Le sue prime composizioni poetiche, “The Battle of Maraton” (1820), e “An Essay on Mind and Other poems” (1826) erano state pubblicate dal padre, Edward Moulton Barrett, e grande apprezzamento aveva riscosso la sua traduzione, nel 1833, del “Prometeo incatenato” di Eschilo, poi rielaborata e riproposta in seconda versione nel 1850, perché giudicata fredda da Elizabeth.
Nel 1844, aveva pubblicato un libro di poesie con un'introduzione di E.A. Poe nell'edizione americana, comprendente “Lady Geraldine's Courtship”, uno dei suoi primi tentativi di fondere la struttura della poesia e quella del romanzo; questi versi, poi, riscossero un tale apprezzamento che, nel 1850, alla morte di William Wordsworth, fu indicata come poetessa ufficiale d'Inghilterra.
Nonostante non abbandonasse mai la scrittura, Elizabeth viveva, dunque, sotto la tirannia paterna, in una strana dimora fiabesca, fra pareti silenziose, in una stanza buia dalle imposte ben serrate, tra medicine e libri impolverati, sostenuta nelle sue lunghe convalescenze unicamente dall’appassionato bisogno di leggere e studiare, approfondendo soprattutto lo studio dei grandi tragici greci, in particolare Euripide (Il nostro Euripide, l'umano, dalle vive e calde lacrime, che se tratta di cose comuni, le inalza fino alle sfere! E. Barrett), che poi confluì nello splendido saggio “I poeti greci cristiani”, curiosamente incoraggiato e consentito dall’austero padre, e con la sola compagnia dell’inseparabile cagnolino Flush.
Commoventi le strofe dedicate da Elizabeth al suo compagno di sventura:


Di te si dirà: Giorno e notte questo cane vegliava accanto a un letto, in una camera chiusa, dove mai raggio di sole giungeva a rompere l'oscurità intorno all’ammalata, all'afflitta. In quella stanza visibilmente morivano le rose colte per esser messe nei vasi, prive com’erano d’aria e di luce: soltanto questo cane aspettava e vegliava, come se sapesse che quando manca la luce, rimane a splender l'amore.Altri cani, fra le rugiade ed il timo, cacciavano le lepri, inseguendole per prati e per boschi, all’aria  aperta, al sole.... questo cane soltanto si distendeva, sfiorava una languida gota, convivendo nel buio. Altri cani, animali allegri e gai, saltavano al suono acuto del fischio che nel bosco li raduna.... questo cane soltanto vigilava attendendo una parola appena sussurrata, o un sospiro più forte. E se due mie lacrime improvvise sui suoi lisci orecchi cadevano, se il mio respiro ansante si faceva a un tratto, in fretta e in ansia lui saltava su, facendomi le feste, accarezzandomi, affannosamente respirando nella sua tenera commozione.
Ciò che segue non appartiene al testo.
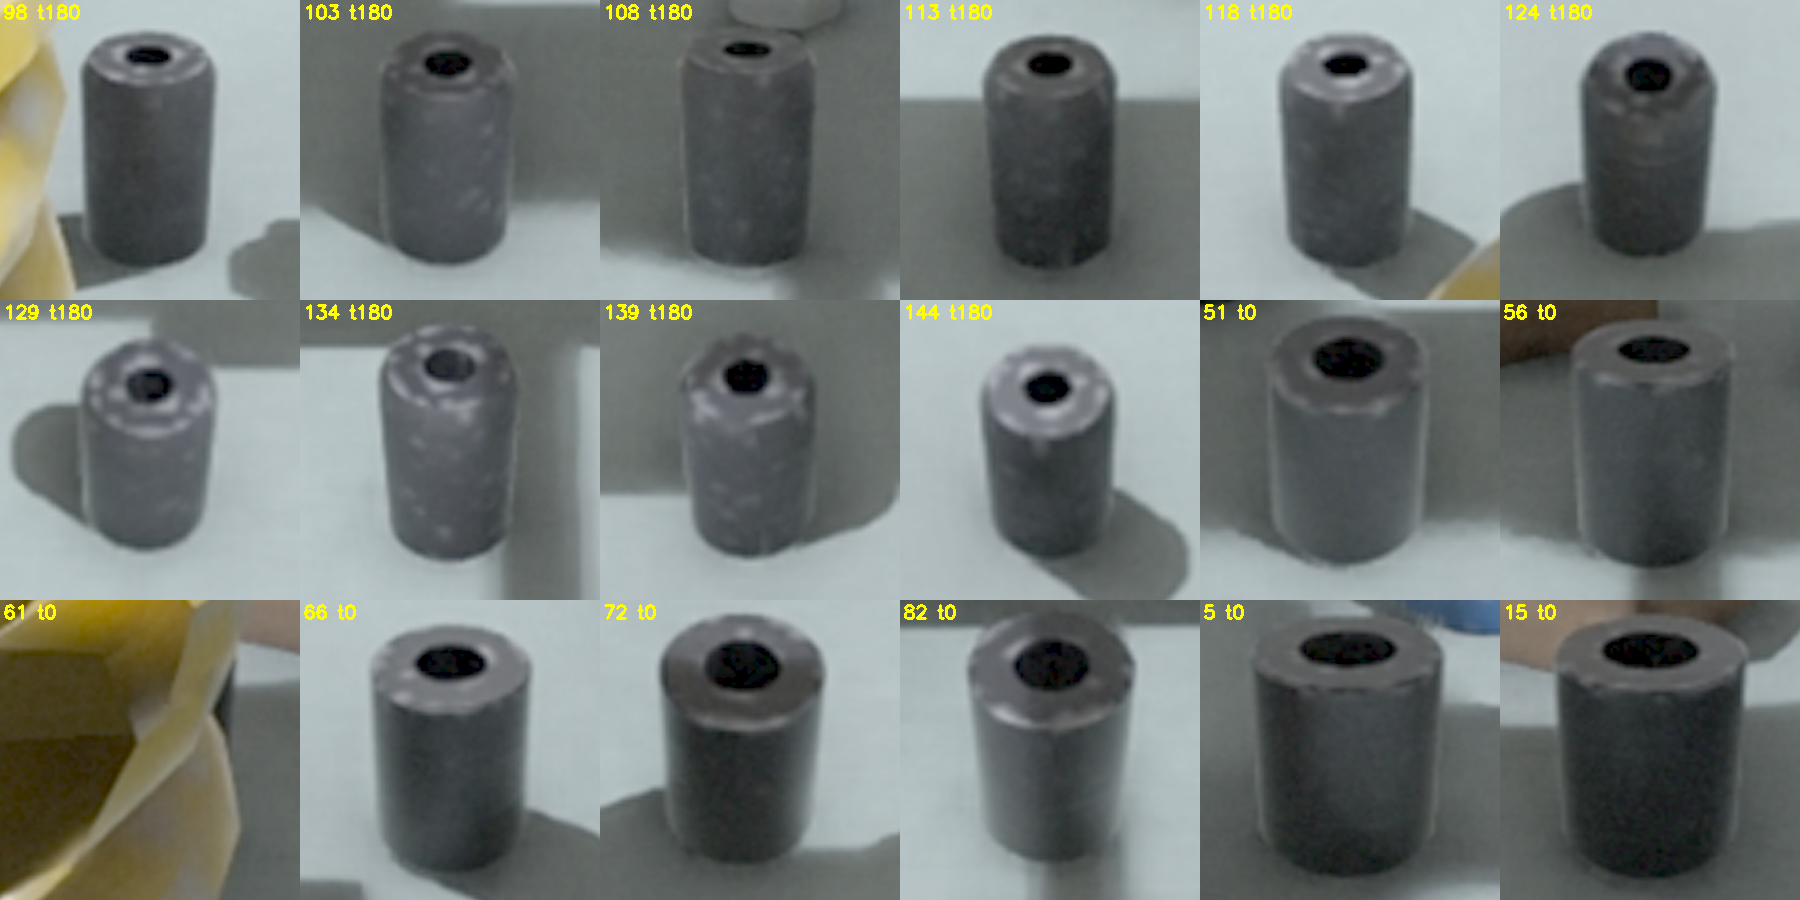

Quando giunse la prima lettera di Robert fu, dunque, come un raggio di luce in quella casa tetra, in quella stanza buia, in quel cuore avvezzo all’ombra e alla solitudine: la passione s’innescò e brillò fino ad esplodere, e così la poetessa ammalata, famosa, eppure chiusa nel cerchio del suo isolamento, uscì alla luce e assaporò la felicità inattesa ed improvvisa.
Così scriveva Elizabeth:

XXVIII

Le mie lettere! Carta morta, muta e bianca!

Ma vive e palpitanti fra queste mie mani che

trepide stanotte il nastro sciolgono

lasciandole cadere giù, sulle ginocchia.

Questa dice:- Un tempo lui desiderò

avermi per amica; qui fissava un giorno

in primavera, per venire a sfiorare la mia mano.

Un nulla, ma io piansi. Qui, risplende il foglio,

diceva: Mia cara, t’amo; ed io tremai e caddi

come se il futuro di Dio sul mio passato tuonasse.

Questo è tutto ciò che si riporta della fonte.